Алфея без всякого аппетита посмотрела на треугольные тосты с маслом, еще горячие вареные яйца. Она не завтракала и не обедала накануне, и ей неприятно было смотреть на еду сейчас.

Когда Млисс унесла поднос с едой, к которой Алфея так и не притронулась, она бессильно раскинулась на постели. Эта сцена с родителями истощила ее способности к сопротивлению. Ей сейчас страшно не доставало доказательств родительской любви — хотя бы тепло произнесенного утреннего приветствия. Обычно, когда она болела, что случалось довольно редко, отец проводил целые часы в ее комнате, порой заглядывала мать и приносила какие-нибудь гостинцы. Сегодня они игнорировали ее. «Мы не хотим видеть твое бесстыжее лицо, пока ты не будешь готова извиниться».
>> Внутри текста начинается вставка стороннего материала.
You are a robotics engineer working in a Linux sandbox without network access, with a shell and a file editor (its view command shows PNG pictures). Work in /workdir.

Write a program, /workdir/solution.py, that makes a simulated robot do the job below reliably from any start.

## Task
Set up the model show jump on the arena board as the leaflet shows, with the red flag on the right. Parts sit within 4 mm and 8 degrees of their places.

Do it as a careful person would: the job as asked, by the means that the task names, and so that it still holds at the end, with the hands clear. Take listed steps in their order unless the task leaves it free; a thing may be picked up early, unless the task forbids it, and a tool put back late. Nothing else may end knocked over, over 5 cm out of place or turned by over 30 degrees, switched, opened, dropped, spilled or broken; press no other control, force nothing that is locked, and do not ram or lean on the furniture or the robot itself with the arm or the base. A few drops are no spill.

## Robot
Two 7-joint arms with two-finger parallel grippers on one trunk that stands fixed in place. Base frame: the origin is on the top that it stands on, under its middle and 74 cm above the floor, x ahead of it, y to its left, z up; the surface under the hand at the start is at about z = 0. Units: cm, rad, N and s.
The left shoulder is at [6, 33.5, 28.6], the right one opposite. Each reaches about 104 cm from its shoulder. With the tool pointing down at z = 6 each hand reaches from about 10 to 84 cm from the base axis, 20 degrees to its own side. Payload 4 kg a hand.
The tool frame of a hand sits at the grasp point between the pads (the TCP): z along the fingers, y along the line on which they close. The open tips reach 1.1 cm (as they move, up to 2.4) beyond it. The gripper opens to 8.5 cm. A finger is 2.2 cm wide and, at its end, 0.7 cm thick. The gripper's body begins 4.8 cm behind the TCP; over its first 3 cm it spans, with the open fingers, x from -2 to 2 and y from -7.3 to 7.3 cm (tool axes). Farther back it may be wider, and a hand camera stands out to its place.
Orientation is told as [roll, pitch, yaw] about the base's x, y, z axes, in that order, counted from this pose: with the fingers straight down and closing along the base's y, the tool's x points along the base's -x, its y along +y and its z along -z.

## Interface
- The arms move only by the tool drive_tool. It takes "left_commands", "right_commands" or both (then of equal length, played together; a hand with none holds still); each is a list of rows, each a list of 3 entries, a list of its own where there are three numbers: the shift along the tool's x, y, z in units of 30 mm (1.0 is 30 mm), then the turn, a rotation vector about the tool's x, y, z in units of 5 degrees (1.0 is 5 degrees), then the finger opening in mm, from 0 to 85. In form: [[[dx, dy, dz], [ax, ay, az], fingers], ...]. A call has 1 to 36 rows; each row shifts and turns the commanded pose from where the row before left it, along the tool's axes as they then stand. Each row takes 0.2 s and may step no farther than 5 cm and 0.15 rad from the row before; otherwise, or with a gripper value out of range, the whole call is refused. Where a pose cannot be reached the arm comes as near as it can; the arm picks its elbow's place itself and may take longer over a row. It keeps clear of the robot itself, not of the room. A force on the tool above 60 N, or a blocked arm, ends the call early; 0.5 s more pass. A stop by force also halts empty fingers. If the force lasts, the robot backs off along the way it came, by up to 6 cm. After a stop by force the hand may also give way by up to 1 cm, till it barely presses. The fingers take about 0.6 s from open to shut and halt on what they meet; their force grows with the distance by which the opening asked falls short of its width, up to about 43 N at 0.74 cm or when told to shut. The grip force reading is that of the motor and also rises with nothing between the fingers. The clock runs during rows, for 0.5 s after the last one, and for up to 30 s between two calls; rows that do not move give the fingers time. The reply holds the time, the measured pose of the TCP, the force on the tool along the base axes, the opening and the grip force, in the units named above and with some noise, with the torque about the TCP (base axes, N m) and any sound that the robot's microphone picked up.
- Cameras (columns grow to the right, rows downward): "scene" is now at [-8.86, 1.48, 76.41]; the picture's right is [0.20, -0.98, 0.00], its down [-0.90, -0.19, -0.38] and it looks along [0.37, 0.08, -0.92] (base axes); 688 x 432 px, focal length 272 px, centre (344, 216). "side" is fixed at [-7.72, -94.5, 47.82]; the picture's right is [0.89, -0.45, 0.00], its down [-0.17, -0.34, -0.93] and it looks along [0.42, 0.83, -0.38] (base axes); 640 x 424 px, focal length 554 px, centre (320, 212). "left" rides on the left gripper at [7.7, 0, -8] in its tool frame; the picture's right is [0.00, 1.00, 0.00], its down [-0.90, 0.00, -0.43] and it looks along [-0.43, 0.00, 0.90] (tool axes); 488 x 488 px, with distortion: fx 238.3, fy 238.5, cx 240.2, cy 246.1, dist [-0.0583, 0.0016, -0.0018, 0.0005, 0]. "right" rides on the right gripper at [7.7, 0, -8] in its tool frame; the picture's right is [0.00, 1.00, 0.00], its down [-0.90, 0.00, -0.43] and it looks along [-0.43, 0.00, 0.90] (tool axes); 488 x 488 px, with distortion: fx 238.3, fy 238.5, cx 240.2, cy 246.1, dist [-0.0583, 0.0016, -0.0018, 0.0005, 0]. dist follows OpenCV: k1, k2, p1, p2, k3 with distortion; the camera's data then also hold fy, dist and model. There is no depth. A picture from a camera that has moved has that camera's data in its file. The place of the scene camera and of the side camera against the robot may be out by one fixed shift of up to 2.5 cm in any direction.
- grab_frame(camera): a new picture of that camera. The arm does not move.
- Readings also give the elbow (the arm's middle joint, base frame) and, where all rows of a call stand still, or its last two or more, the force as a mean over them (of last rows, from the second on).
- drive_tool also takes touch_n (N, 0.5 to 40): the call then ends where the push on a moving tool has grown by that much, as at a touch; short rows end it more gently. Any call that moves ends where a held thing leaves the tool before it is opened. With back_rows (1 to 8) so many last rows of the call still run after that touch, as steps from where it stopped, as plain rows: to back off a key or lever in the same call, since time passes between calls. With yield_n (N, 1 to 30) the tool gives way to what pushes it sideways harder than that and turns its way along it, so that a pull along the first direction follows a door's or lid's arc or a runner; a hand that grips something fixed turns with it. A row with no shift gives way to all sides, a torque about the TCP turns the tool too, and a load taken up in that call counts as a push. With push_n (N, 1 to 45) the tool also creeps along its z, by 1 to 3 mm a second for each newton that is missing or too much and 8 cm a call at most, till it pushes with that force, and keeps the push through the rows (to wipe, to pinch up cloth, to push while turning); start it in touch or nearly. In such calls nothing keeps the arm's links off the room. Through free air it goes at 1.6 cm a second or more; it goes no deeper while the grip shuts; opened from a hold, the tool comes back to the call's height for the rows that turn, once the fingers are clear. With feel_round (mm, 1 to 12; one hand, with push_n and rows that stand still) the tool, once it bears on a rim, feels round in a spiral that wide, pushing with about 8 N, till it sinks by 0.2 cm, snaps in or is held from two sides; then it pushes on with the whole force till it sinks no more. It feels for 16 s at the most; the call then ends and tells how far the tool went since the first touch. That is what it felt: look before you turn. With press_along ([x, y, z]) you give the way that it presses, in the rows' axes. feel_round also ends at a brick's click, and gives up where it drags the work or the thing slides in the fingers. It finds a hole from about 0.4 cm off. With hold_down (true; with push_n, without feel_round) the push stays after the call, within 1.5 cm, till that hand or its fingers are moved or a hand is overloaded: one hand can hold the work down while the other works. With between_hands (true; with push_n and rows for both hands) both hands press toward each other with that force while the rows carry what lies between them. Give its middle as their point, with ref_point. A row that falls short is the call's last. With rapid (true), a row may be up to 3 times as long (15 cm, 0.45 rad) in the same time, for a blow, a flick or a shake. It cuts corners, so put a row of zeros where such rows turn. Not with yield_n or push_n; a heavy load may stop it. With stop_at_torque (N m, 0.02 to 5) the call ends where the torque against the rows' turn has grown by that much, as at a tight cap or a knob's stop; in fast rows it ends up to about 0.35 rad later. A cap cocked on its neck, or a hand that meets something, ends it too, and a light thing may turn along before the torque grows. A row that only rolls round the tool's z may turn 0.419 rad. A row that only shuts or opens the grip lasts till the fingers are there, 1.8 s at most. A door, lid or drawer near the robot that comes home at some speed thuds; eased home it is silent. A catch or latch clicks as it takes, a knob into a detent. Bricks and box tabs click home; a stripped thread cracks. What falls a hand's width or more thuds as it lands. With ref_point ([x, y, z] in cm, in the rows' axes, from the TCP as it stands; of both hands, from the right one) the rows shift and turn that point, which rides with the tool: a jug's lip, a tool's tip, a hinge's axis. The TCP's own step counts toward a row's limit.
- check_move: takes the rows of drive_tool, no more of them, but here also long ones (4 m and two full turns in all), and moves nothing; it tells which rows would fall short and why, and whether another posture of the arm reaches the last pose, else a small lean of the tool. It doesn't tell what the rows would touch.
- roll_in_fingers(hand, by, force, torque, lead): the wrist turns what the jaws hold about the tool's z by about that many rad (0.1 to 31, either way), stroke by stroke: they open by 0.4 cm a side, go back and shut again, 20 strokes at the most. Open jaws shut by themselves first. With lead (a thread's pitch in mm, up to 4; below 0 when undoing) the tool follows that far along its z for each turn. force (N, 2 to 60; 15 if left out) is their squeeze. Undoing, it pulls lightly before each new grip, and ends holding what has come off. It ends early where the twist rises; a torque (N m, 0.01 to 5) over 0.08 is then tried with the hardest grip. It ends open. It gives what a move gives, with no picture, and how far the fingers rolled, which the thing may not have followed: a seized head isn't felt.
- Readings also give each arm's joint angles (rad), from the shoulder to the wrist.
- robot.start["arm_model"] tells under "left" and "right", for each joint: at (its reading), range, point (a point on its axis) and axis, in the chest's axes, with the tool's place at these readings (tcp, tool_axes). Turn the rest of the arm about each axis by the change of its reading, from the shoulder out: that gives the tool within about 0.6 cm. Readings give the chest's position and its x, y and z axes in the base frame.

Ей страшно хотелось услышать голос Джерри, но у нее не было номера его телефона.

В понедельник утром зашел доктор Макайвер. Пожилой джентльмен, обладавший густым басом, послушал ее с помощью стетоскопа, подержал за запястье и смерил температуру. Обменявшись взглядами с Млисс, он заявил, что больная должна оставаться в постели.

Но Алфея не могла оставаться в постели. Вчерашнее потрясение, ввергнувшее ее в летаргический сон, прошло, и в ней ключом била нервная энергия. Она шагала по комнате в белой шелковой пижаме и придумывала сцены, в которых ее родители раскаивались, отрекались от предания Джерри анафеме и ругали себя за то, что довели ее до горячки. Она твердо решила, что ни при каких условиях извиняться не будет, — мысль о перенесенном унижении вновь и вновь вызывала у нее слезы.